Each occupied its own section of the hospital. There was a department solely dedicated to the extraction of teeth. Everyone just called it ‘Exo’.
The inevitable first day in the Exo Clinic finally arrived. That first day was meant to be an introduction to the course, which would ultimately teach the students how to precisely, and with the minimum of trauma, extract rotten teeth out of terrified patients.
All the students filed into the Exo Clinic like little lambs. There were half a dozen dental chairs in the room, all set out in a row. There were half a dozen staff dentists, with half a dozen assistants helping them, busy working in the wide-open mouths of half a dozen disadvantaged victims. There were the sounds of moaning and groaning, and of people saying, ‘open wider’, and the clanking of surgical instruments and extracted teeth on metal trays.
The students divided into six groups. Each group formed a tight semi-circle around each dental chair. Adam usually preferred to hover around the perimeter of a demonstration group, looking over the shoulders of the others.
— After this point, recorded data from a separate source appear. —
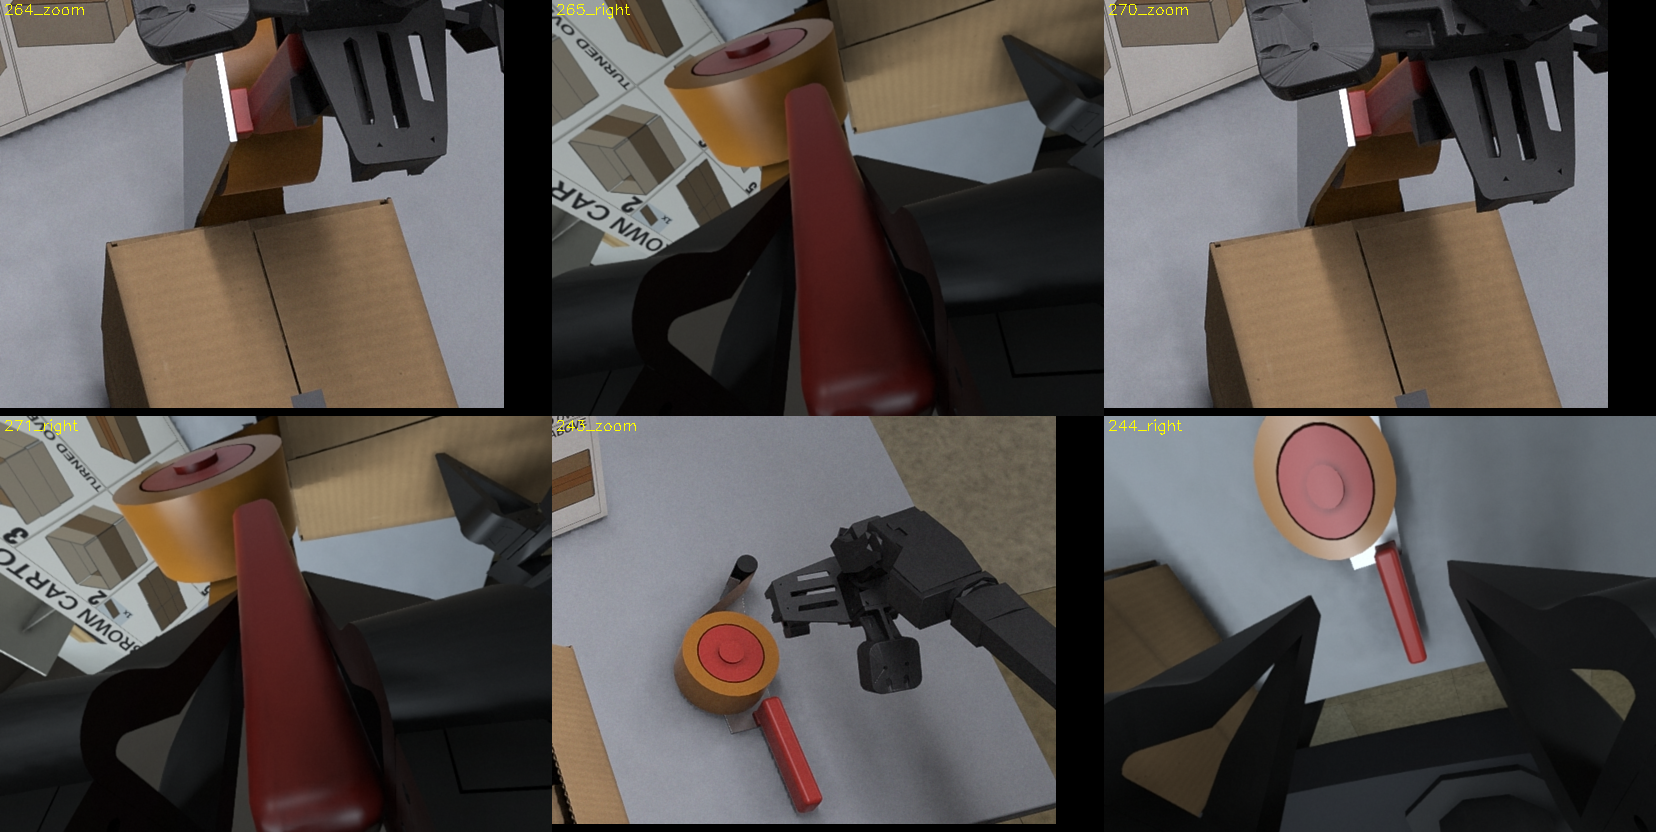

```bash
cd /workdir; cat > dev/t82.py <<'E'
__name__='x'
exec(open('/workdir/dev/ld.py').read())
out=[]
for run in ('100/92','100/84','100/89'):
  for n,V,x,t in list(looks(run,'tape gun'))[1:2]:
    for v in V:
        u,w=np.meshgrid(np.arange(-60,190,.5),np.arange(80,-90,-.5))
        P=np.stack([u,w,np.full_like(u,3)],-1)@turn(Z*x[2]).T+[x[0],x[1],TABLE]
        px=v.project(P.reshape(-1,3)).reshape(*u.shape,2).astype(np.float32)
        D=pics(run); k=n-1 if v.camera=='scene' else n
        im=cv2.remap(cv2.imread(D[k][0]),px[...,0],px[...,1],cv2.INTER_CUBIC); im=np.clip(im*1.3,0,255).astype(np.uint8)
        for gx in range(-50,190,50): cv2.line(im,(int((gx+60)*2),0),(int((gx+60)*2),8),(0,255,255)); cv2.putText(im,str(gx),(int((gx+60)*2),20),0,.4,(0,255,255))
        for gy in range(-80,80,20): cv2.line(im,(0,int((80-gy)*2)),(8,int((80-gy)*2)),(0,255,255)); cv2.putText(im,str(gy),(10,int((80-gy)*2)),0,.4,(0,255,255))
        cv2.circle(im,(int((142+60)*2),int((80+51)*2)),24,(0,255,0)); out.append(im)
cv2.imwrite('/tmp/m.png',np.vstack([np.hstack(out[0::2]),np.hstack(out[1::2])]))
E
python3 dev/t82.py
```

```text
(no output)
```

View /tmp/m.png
The dentist Adam’s group was observing was a small Indian man. The patient was an older man, obviously worn down by a life that had exposed him to its more abrasive side. Adam’s first reaction was discomfort at the dentist’s debasing chair-side manner.
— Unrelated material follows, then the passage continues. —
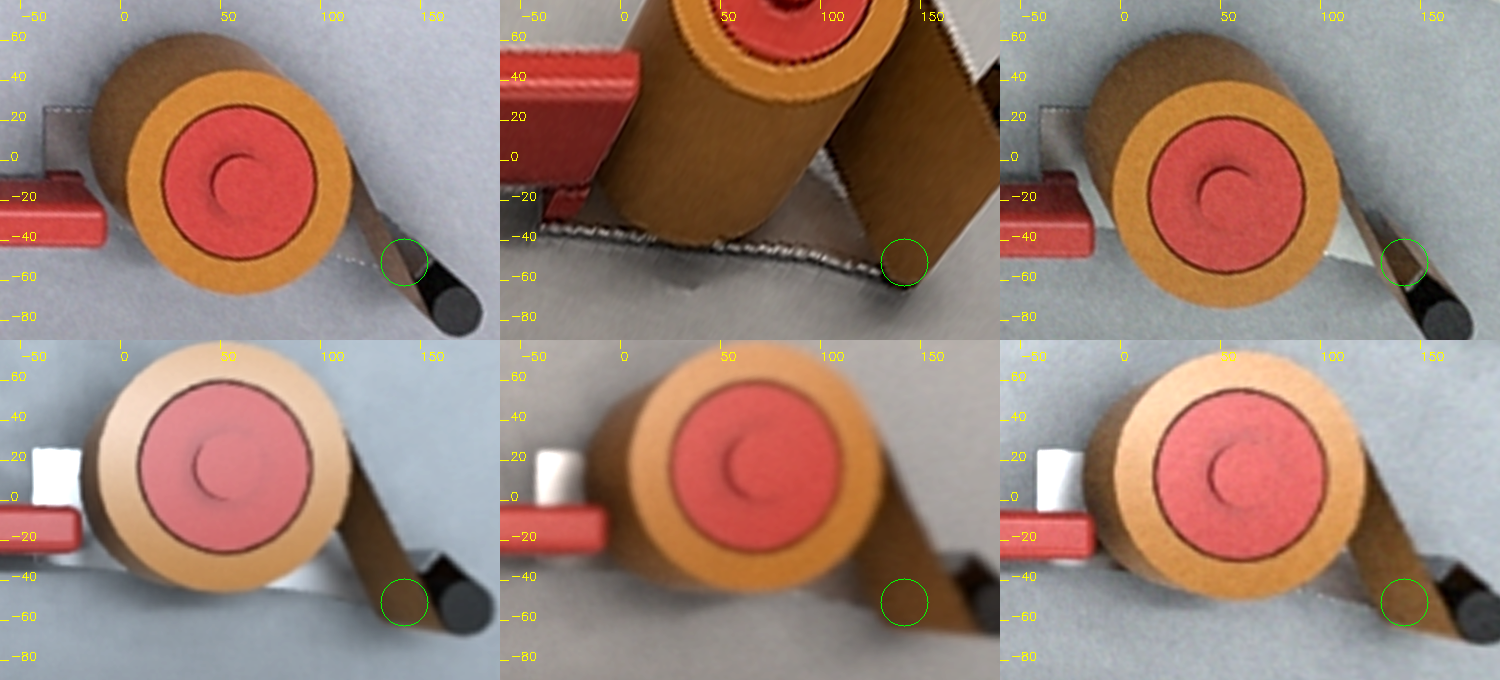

When he spoke to the patient, he spoke to him in that time-honoured, degrading, monotone voice, which definitively differentiates the public servant from the rest of the human species. He barely looked in the patient’s mouth, turned to the nurse and declared,
‘All teeth needing to come out!’
The old man’s eyes glazed over with fear as the little dark dentist approached him with a huge syringe and a six-pack of Xylocaine cartridges. As the dentist stabbed away, the students all winced and cringed, but did not make a sound, unlike the victim in the chair, who wouldn’t stop screaming and kicking his legs.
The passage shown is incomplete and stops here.